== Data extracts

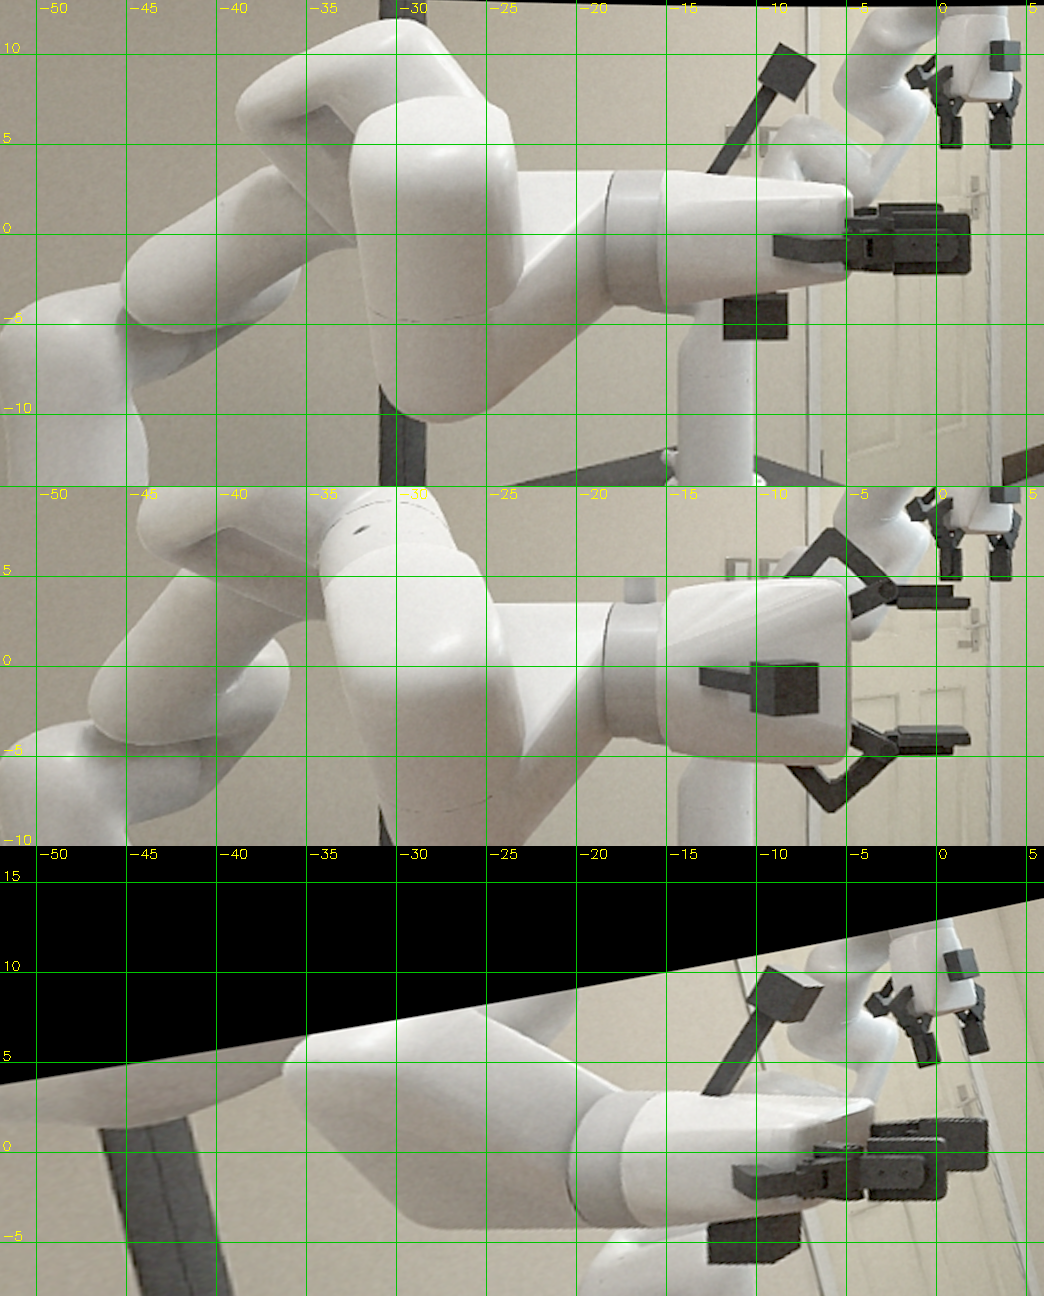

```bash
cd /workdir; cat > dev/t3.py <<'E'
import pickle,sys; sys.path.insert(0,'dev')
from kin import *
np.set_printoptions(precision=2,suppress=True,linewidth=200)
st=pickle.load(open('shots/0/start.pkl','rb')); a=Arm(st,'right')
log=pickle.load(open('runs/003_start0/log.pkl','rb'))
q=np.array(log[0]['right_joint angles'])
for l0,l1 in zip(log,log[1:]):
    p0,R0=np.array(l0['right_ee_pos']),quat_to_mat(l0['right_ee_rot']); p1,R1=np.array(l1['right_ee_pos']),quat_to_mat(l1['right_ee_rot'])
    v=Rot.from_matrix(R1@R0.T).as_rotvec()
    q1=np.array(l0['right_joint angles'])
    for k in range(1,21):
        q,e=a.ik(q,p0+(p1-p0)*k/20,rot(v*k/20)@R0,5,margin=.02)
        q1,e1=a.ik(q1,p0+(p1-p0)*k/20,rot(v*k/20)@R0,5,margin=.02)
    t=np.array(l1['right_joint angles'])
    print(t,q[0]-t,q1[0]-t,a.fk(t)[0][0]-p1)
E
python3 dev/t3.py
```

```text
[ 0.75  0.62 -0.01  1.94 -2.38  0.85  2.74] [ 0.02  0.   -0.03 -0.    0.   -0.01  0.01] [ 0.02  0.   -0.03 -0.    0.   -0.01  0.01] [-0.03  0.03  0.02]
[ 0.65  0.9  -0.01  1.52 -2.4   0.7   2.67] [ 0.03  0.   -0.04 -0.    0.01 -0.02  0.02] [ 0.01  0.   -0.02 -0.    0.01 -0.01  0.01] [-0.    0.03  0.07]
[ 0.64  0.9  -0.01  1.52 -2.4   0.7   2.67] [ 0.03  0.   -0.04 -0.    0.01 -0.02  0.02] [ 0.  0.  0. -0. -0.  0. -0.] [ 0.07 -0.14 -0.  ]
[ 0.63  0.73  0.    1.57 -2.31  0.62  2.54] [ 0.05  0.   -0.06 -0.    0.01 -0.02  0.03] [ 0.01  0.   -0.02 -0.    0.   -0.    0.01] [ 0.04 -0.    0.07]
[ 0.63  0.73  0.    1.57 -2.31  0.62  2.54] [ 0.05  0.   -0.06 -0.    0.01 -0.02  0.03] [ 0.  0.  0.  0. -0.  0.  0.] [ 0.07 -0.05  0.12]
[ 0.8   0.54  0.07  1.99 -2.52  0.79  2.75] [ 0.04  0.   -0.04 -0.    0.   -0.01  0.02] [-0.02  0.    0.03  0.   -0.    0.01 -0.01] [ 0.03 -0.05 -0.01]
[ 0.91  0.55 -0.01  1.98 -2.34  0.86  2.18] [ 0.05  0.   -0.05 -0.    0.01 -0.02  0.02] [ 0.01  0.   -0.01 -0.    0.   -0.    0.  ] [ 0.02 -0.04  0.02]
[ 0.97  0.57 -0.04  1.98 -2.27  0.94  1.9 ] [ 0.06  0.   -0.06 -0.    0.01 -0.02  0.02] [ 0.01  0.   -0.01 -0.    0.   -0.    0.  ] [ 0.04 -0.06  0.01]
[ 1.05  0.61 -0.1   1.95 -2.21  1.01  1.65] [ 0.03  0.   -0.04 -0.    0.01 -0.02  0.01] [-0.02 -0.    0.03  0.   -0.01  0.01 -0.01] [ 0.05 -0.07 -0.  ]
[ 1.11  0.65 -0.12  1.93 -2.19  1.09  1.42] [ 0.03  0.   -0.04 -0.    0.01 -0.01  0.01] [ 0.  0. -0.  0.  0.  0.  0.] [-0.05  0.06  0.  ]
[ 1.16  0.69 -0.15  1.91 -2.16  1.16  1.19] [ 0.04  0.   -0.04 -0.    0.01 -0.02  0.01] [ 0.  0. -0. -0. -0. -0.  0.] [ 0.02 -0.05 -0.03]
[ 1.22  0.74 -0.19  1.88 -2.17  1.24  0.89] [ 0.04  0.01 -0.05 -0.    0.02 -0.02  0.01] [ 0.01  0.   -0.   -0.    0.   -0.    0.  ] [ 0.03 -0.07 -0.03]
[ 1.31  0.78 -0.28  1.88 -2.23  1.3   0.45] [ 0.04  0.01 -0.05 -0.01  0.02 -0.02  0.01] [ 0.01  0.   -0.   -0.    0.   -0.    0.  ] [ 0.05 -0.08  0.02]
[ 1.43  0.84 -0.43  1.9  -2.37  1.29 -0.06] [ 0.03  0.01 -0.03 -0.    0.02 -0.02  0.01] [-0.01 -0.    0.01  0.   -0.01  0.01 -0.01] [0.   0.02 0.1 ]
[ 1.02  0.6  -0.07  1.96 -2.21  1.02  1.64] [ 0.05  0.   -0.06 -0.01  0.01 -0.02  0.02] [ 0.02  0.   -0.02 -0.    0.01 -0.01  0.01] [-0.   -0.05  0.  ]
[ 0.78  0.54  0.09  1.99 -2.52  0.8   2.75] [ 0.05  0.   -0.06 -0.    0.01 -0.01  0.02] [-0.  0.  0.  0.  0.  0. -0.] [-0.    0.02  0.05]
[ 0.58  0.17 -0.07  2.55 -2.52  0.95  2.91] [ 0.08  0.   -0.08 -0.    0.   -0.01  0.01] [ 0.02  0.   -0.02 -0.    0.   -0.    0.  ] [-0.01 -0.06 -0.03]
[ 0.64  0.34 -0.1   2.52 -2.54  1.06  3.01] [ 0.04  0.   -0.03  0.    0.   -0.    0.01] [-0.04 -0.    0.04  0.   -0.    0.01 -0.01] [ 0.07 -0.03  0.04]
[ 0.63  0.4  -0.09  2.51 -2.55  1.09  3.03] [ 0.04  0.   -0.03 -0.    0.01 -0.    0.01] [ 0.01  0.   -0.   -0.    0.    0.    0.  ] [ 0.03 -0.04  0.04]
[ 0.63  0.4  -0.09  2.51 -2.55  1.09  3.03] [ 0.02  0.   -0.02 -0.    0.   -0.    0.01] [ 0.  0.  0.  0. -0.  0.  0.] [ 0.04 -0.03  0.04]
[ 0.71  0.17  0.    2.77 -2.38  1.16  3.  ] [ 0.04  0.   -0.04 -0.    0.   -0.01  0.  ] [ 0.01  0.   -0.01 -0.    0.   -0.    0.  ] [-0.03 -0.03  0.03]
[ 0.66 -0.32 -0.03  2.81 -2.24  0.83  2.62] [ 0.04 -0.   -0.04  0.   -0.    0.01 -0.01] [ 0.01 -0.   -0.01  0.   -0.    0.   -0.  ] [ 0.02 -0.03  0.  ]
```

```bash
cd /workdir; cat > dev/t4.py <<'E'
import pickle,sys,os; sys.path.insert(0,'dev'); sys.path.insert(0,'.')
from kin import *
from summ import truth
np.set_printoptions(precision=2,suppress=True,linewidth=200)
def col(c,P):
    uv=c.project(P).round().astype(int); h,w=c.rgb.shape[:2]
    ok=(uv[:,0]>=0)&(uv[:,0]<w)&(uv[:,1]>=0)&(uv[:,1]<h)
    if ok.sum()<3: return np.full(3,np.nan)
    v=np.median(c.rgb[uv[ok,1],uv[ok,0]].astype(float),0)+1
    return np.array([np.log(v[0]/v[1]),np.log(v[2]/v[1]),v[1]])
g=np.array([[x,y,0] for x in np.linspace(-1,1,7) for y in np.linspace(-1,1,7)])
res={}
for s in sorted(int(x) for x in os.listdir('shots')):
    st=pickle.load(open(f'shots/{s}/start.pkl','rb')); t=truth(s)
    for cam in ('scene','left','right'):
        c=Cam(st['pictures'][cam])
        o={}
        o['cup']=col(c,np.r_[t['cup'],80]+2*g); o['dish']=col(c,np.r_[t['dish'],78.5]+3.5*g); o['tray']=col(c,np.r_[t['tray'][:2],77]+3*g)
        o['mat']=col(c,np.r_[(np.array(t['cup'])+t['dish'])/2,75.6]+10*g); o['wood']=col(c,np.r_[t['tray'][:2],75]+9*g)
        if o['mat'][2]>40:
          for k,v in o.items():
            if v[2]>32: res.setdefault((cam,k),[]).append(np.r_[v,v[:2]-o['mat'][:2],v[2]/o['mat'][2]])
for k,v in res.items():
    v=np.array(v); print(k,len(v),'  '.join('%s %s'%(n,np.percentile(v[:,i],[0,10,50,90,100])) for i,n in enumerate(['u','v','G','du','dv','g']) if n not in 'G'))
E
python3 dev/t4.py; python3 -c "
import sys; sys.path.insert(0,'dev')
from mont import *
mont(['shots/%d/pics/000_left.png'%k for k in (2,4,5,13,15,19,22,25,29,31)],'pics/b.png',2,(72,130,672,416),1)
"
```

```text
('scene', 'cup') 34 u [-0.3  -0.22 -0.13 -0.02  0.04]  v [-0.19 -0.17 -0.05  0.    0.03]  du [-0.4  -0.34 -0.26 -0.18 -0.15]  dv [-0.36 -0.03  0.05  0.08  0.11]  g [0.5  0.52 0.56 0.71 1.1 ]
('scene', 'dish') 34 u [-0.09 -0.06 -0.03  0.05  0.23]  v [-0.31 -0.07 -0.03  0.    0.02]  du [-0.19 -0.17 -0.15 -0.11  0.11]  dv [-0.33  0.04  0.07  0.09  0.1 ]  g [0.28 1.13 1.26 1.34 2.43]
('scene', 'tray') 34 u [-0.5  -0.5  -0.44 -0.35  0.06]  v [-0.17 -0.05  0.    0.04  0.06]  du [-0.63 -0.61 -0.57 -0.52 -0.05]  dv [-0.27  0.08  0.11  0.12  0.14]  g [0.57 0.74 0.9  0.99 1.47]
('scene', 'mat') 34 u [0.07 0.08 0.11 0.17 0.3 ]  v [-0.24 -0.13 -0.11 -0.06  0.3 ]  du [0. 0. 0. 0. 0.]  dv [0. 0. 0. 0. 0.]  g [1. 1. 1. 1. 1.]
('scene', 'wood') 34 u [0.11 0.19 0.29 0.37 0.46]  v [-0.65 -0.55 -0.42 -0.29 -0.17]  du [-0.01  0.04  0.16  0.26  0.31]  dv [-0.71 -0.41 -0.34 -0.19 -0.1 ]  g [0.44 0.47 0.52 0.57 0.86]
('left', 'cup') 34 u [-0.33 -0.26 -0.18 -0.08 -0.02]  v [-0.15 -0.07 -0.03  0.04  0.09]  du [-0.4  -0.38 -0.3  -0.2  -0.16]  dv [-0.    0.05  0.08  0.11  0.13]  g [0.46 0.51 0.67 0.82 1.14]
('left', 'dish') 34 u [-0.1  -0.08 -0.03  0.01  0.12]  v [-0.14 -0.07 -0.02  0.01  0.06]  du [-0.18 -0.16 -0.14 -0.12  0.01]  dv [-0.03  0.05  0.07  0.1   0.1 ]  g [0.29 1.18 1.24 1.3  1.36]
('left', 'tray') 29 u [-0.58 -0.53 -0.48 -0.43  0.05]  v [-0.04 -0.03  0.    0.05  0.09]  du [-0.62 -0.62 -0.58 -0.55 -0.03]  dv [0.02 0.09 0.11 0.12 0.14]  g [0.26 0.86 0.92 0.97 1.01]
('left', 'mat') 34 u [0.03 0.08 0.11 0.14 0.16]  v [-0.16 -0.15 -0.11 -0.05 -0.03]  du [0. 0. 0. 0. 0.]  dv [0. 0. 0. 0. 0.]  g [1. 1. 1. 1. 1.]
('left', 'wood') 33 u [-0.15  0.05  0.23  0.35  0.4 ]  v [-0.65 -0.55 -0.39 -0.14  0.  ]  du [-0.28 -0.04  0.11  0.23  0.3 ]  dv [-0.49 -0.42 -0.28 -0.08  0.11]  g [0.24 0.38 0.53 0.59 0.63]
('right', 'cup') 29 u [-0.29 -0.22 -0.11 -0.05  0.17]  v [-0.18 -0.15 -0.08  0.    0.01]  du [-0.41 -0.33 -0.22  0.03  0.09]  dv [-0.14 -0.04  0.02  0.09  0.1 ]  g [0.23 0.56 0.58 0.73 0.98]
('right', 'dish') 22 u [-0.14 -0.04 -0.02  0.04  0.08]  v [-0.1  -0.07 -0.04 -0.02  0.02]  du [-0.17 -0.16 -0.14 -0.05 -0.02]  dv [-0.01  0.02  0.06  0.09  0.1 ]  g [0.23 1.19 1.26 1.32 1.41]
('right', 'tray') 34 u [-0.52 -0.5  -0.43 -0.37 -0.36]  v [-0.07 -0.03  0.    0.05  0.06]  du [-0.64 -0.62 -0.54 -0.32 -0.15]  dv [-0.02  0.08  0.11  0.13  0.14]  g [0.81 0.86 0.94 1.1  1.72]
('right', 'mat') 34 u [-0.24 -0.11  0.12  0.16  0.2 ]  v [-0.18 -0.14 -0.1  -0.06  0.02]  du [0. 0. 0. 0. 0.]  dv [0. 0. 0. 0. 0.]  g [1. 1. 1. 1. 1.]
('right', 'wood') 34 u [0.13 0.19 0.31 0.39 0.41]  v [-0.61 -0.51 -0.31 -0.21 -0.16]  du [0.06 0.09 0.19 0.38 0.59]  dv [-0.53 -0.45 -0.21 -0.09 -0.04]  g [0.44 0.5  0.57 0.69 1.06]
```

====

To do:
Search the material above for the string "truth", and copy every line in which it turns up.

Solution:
from summ import truth
    st=pickle.load(open(f'shots/{s}/start.pkl','rb')); t=truth(s)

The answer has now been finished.